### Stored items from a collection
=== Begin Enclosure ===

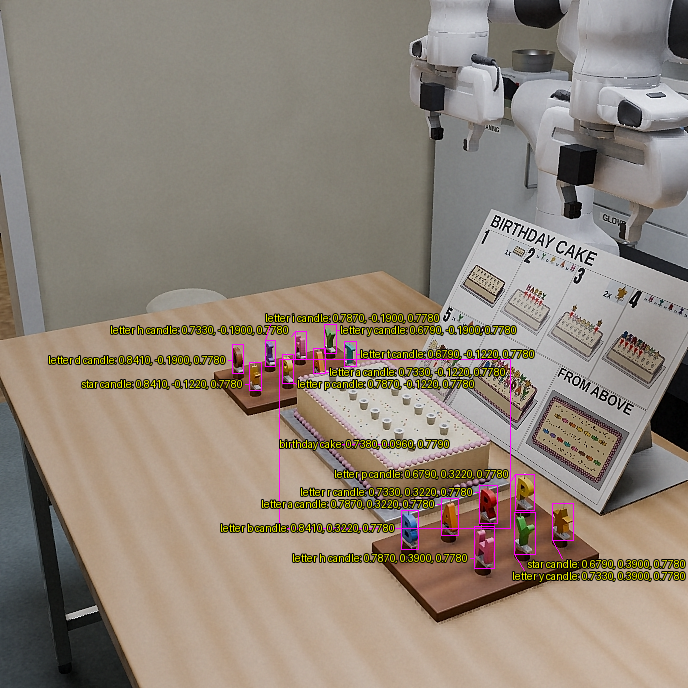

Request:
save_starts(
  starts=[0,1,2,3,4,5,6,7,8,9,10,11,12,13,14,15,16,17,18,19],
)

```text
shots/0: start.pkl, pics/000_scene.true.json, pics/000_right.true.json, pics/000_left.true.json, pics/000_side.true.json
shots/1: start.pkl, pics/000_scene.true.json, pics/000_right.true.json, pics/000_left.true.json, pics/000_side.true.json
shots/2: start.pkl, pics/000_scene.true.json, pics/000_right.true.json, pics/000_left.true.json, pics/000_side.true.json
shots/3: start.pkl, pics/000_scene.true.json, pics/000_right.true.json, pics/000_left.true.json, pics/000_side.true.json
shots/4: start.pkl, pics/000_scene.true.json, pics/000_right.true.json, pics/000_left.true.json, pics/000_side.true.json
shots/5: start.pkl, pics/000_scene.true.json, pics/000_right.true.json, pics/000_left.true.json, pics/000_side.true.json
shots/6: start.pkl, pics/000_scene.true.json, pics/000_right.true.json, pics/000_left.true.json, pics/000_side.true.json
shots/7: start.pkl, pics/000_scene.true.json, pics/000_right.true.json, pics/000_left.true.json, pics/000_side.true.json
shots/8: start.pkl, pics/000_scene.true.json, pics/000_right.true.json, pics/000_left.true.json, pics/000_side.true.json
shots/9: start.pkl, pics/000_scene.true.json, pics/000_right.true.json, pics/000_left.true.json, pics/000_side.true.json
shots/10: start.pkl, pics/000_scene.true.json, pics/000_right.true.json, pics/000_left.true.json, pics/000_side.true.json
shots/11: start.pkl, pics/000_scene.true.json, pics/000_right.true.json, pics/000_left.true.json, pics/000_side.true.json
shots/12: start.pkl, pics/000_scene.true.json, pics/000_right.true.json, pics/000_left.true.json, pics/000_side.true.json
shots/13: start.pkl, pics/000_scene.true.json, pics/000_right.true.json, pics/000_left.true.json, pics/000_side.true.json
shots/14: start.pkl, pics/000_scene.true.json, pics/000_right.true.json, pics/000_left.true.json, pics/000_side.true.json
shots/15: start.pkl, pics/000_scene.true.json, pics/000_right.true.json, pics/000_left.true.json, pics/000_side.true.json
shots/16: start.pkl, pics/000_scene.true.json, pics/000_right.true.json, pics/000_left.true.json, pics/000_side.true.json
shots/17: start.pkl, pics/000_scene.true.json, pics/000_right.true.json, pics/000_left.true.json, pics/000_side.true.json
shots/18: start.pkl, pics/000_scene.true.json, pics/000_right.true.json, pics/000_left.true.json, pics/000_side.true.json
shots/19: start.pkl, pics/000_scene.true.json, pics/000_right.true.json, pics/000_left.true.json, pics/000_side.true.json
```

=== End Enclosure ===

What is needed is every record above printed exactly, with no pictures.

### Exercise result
Request:
save_starts(
  starts=[0,1,2,3,4,5,6,7,8,9,10,11,12,13,14,15,16,17,18,19],
)

```text
shots/0: start.pkl, pics/000_scene.true.json, pics/000_right.true.json, pics/000_left.true.json, pics/000_side.true.json
shots/1: start.pkl, pics/000_scene.true.json, pics/000_right.true.json, pics/000_left.true.json, pics/000_side.true.json
shots/2: start.pkl, pics/000_scene.true.json, pics/000_right.true.json, pics/000_left.true.json, pics/000_side.true.json
shots/3: start.pkl, pics/000_scene.true.json, pics/000_right.true.json, pics/000_left.true.json, pics/000_side.true.json
shots/4: start.pkl, pics/000_scene.true.json, pics/000_right.true.json, pics/000_left.true.json, pics/000_side.true.json
shots/5: start.pkl, pics/000_scene.true.json, pics/000_right.true.json, pics/000_left.true.json, pics/000_side.true.json
shots/6: start.pkl, pics/000_scene.true.json, pics/000_right.true.json, pics/000_left.true.json, pics/000_side.true.json
shots/7: start.pkl, pics/000_scene.true.json, pics/000_right.true.json, pics/000_left.true.json, pics/000_side.true.json
shots/8: start.pkl, pics/000_scene.true.json, pics/000_right.true.json, pics/000_left.true.json, pics/000_side.true.json
shots/9: start.pkl, pics/000_scene.true.json, pics/000_right.true.json, pics/000_left.true.json, pics/000_side.true.json
shots/10: start.pkl, pics/000_scene.true.json, pics/000_right.true.json, pics/000_left.true.json, pics/000_side.true.json
shots/11: start.pkl, pics/000_scene.true.json, pics/000_right.true.json, pics/000_left.true.json, pics/000_side.true.json
shots/12: start.pkl, pics/000_scene.true.json, pics/000_right.true.json, pics/000_left.true.json, pics/000_side.true.json
shots/13: start.pkl, pics/000_scene.true.json, pics/000_right.true.json, pics/000_left.true.json, pics/000_side.true.json
shots/14: start.pkl, pics/000_scene.true.json, pics/000_right.true.json, pics/000_left.true.json, pics/000_side.true.json
shots/15: start.pkl, pics/000_scene.true.json, pics/000_right.true.json, pics/000_left.true.json, pics/000_side.true.json
shots/16: start.pkl, pics/000_scene.true.json, pics/000_right.true.json, pics/000_left.true.json, pics/000_side.true.json
shots/17: start.pkl, pics/000_scene.true.json, pics/000_right.true.json, pics/000_left.true.json, pics/000_side.true.json
shots/18: start.pkl, pics/000_scene.true.json, pics/000_right.true.json, pics/000_left.true.json, pics/000_side.true.json
shots/19: start.pkl, pics/000_scene.true.json, pics/000_right.true.json, pics/000_left.true.json, pics/000_side.true.json
```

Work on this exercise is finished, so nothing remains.